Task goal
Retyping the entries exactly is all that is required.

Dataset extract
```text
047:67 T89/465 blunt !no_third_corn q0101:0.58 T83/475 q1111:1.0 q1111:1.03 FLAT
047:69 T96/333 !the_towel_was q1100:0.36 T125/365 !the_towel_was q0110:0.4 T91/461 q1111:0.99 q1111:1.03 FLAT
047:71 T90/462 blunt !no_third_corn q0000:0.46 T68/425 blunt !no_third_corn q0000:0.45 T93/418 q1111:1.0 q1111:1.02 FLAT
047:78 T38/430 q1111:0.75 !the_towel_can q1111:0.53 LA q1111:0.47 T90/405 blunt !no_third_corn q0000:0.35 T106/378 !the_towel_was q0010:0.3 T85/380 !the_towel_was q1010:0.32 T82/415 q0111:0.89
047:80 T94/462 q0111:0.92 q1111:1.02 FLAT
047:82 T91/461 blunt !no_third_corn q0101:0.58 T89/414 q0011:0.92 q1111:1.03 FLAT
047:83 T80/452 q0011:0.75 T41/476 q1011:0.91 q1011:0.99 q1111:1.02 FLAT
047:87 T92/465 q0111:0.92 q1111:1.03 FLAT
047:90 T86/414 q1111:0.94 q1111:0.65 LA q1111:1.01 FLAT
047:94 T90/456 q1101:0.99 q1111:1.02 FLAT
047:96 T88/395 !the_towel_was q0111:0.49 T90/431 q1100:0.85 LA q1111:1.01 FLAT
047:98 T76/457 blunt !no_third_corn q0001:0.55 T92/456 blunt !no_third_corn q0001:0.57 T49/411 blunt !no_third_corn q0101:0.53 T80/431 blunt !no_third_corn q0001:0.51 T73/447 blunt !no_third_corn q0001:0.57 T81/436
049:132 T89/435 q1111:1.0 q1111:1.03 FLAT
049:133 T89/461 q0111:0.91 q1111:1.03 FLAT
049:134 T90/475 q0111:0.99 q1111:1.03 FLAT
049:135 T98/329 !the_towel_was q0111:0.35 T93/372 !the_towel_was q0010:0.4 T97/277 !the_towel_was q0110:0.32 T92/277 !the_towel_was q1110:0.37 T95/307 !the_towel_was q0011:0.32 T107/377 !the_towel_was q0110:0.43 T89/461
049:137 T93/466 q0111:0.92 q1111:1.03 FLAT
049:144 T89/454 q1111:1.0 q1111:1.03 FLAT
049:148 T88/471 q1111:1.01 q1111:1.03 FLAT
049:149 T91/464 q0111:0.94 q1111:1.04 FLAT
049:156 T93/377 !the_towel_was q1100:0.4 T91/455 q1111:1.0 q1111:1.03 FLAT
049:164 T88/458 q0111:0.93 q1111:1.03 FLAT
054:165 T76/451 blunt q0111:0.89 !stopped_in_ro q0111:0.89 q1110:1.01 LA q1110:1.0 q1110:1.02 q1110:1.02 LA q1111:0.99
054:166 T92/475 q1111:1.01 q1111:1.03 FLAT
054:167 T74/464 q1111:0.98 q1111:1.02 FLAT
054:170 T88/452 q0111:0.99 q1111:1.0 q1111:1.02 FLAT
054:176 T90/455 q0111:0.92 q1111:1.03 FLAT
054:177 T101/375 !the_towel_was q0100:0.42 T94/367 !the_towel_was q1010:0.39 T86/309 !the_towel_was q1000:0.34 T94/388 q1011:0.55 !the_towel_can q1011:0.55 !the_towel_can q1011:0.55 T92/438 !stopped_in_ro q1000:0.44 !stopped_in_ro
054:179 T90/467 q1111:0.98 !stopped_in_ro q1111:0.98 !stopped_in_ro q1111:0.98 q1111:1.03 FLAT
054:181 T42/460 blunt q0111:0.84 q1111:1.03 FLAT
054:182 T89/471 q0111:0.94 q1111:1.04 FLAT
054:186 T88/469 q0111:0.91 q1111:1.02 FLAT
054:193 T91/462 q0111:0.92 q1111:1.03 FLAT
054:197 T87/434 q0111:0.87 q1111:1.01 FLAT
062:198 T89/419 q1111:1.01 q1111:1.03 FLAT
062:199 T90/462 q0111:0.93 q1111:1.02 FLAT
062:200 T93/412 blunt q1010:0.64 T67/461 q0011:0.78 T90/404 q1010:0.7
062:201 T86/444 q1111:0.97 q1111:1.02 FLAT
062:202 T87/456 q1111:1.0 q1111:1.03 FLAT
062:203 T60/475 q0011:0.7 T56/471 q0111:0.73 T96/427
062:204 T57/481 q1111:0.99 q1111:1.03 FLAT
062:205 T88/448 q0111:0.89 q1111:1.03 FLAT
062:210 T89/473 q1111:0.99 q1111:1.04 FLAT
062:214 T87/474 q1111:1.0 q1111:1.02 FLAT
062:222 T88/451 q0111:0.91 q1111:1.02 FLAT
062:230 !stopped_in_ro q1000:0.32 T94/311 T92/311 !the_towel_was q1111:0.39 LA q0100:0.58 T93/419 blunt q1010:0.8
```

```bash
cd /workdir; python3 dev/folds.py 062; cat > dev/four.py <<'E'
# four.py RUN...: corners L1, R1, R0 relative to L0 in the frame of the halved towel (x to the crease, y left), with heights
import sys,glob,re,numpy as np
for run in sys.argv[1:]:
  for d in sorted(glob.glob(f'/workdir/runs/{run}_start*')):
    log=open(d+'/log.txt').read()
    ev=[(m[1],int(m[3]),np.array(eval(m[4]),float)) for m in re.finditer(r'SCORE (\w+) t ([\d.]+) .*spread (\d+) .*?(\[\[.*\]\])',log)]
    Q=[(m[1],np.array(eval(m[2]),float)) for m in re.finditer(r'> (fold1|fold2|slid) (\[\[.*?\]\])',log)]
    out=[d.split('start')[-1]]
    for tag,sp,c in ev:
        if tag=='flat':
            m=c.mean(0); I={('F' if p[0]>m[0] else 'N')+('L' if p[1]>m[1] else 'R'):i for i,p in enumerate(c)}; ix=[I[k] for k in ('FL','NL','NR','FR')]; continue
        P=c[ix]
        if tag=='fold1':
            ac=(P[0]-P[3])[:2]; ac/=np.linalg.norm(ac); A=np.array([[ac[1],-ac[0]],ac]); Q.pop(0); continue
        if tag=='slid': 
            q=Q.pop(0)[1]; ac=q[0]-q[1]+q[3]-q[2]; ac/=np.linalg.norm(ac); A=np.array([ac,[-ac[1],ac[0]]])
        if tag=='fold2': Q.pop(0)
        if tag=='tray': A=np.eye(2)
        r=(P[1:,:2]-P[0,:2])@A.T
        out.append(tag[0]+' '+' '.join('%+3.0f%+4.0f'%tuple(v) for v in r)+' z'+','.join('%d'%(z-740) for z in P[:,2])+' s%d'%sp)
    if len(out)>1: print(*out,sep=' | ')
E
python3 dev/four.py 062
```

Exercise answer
```text
047:67 T89/465 blunt !no_third_corn q0101:0.58 T83/475 q1111:1.0 q1111:1.03 FLAT
047:69 T96/333 !the_towel_was q1100:0.36 T125/365 !the_towel_was q0110:0.4 T91/461 q1111:0.99 q1111:1.03 FLAT
047:71 T90/462 blunt !no_third_corn q0000:0.46 T68/425 blunt !no_third_corn q0000:0.45 T93/418 q1111:1.0 q1111:1.02 FLAT
047:78 T38/430 q1111:0.75 !the_towel_can q1111:0.53 LA q1111:0.47 T90/405 blunt !no_third_corn q0000:0.35 T106/378 !the_towel_was q0010:0.3 T85/380 !the_towel_was q1010:0.32 T82/415 q0111:0.89
047:80 T94/462 q0111:0.92 q1111:1.02 FLAT
047:82 T91/461 blunt !no_third_corn q0101:0.58 T89/414 q0011:0.92 q1111:1.03 FLAT
047:83 T80/452 q0011:0.75 T41/476 q1011:0.91 q1011:0.99 q1111:1.02 FLAT
047:87 T92/465 q0111:0.92 q1111:1.03 FLAT
047:90 T86/414 q1111:0.94 q1111:0.65 LA q1111:1.01 FLAT
047:94 T90/456 q1101:0.99 q1111:1.02 FLAT
047:96 T88/395 !the_towel_was q0111:0.49 T90/431 q1100:0.85 LA q1111:1.01 FLAT
047:98 T76/457 blunt !no_third_corn q0001:0.55 T92/456 blunt !no_third_corn q0001:0.57 T49/411 blunt !no_third_corn q0101:0.53 T80/431 blunt !no_third_corn q0001:0.51 T73/447 blunt !no_third_corn q0001:0.57 T81/436
049:132 T89/435 q1111:1.0 q1111:1.03 FLAT
049:133 T89/461 q0111:0.91 q1111:1.03 FLAT
049:134 T90/475 q0111:0.99 q1111:1.03 FLAT
049:135 T98/329 !the_towel_was q0111:0.35 T93/372 !the_towel_was q0010:0.4 T97/277 !the_towel_was q0110:0.32 T92/277 !the_towel_was q1110:0.37 T95/307 !the_towel_was q0011:0.32 T107/377 !the_towel_was q0110:0.43 T89/461
049:137 T93/466 q0111:0.92 q1111:1.03 FLAT
049:144 T89/454 q1111:1.0 q1111:1.03 FLAT
049:148 T88/471 q1111:1.01 q1111:1.03 FLAT
049:149 T91/464 q0111:0.94 q1111:1.04 FLAT
049:156 T93/377 !the_towel_was q1100:0.4 T91/455 q1111:1.0 q1111:1.03 FLAT
049:164 T88/458 q0111:0.93 q1111:1.03 FLAT
054:165 T76/451 blunt q0111:0.89 !stopped_in_ro q0111:0.89 q1110:1.01 LA q1110:1.0 q1110:1.02 q1110:1.02 LA q1111:0.99
054:166 T92/475 q1111:1.01 q1111:1.03 FLAT
054:167 T74/464 q1111:0.98 q1111:1.02 FLAT
054:170 T88/452 q0111:0.99 q1111:1.0 q1111:1.02 FLAT
054:176 T90/455 q0111:0.92 q1111:1.03 FLAT
054:177 T101/375 !the_towel_was q0100:0.42 T94/367 !the_towel_was q1010:0.39 T86/309 !the_towel_was q1000:0.34 T94/388 q1011:0.55 !the_towel_can q1011:0.55 !the_towel_can q1011:0.55 T92/438 !stopped_in_ro q1000:0.44 !stopped_in_ro
054:179 T90/467 q1111:0.98 !stopped_in_ro q1111:0.98 !stopped_in_ro q1111:0.98 q1111:1.03 FLAT
054:181 T42/460 blunt q0111:0.84 q1111:1.03 FLAT
054:182 T89/471 q0111:0.94 q1111:1.04 FLAT
054:186 T88/469 q0111:0.91 q1111:1.02 FLAT
054:193 T91/462 q0111:0.92 q1111:1.03 FLAT
054:197 T87/434 q0111:0.87 q1111:1.01 FLAT
062:198 T89/419 q1111:1.01 q1111:1.03 FLAT
062:199 T90/462 q0111:0.93 q1111:1.02 FLAT
062:200 T93/412 blunt q1010:0.64 T67/461 q0011:0.78 T90/404 q1010:0.7
062:201 T86/444 q1111:0.97 q1111:1.02 FLAT
062:202 T87/456 q1111:1.0 q1111:1.03 FLAT
062:203 T60/475 q0011:0.7 T56/471 q0111:0.73 T96/427
062:204 T57/481 q1111:0.99 q1111:1.03 FLAT
062:205 T88/448 q0111:0.89 q1111:1.03 FLAT
062:210 T89/473 q1111:0.99 q1111:1.04 FLAT
062:214 T87/474 q1111:1.0 q1111:1.02 FLAT
062:222 T88/451 q0111:0.91 q1111:1.02 FLAT
062:230 !stopped_in_ro q1000:0.32 T94/311 T92/311 !the_towel_was q1111:0.39 LA q0100:0.58 T93/419 blunt q1010:0.8
```

```bash
cd /workdir; python3 dev/folds.py 062; cat > dev/four.py <<'E'
# four.py RUN...: corners L1, R1, R0 relative to L0 in the frame of the halved towel (x to the crease, y left), with heights
import sys,glob,re,numpy as np
for run in sys.argv[1:]:
  for d in sorted(glob.glob(f'/workdir/runs/{run}_start*')):
    log=open(d+'/log.txt').read()
    ev=[(m[1],int(m[3]),np.array(eval(m[4]),float)) for m in re.finditer(r'SCORE (\w+) t ([\d.]+) .*spread (\d+) .*?(\[\[.*\]\])',log)]
    Q=[(m[1],np.array(eval(m[2]),float)) for m in re.finditer(r'> (fold1|fold2|slid) (\[\[.*?\]\])',log)]
    out=[d.split('start')[-1]]
    for tag,sp,c in ev:
        if tag=='flat':
            m=c.mean(0); I={('F' if p[0]>m[0] else 'N')+('L' if p[1]>m[1] else 'R'):i for i,p in enumerate(c)}; ix=[I[k] for k in ('FL','NL','NR','FR')]; continue
        P=c[ix]
        if tag=='fold1':
            ac=(P[0]-P[3])[:2]; ac/=np.linalg.norm(ac); A=np.array([[ac[1],-ac[0]],ac]); Q.pop(0); continue
        if tag=='slid': 
            q=Q.pop(0)[1]; ac=q[0]-q[1]+q[3]-q[2]; ac/=np.linalg.norm(ac); A=np.array([ac,[-ac[1],ac[0]]])
        if tag=='fold2': Q.pop(0)
        if tag=='tray': A=np.eye(2)
        r=(P[1:,:2]-P[0,:2])@A.T
        out.append(tag[0]+' '+' '.join('%+3.0f%+4.0f'%tuple(v) for v in r)+' z'+','.join('%d'%(z-740) for z in P[:,2])+' s%d'%sp)
    if len(out)>1: print(*out,sep=' | ')
E
python3 dev/four.py 062
```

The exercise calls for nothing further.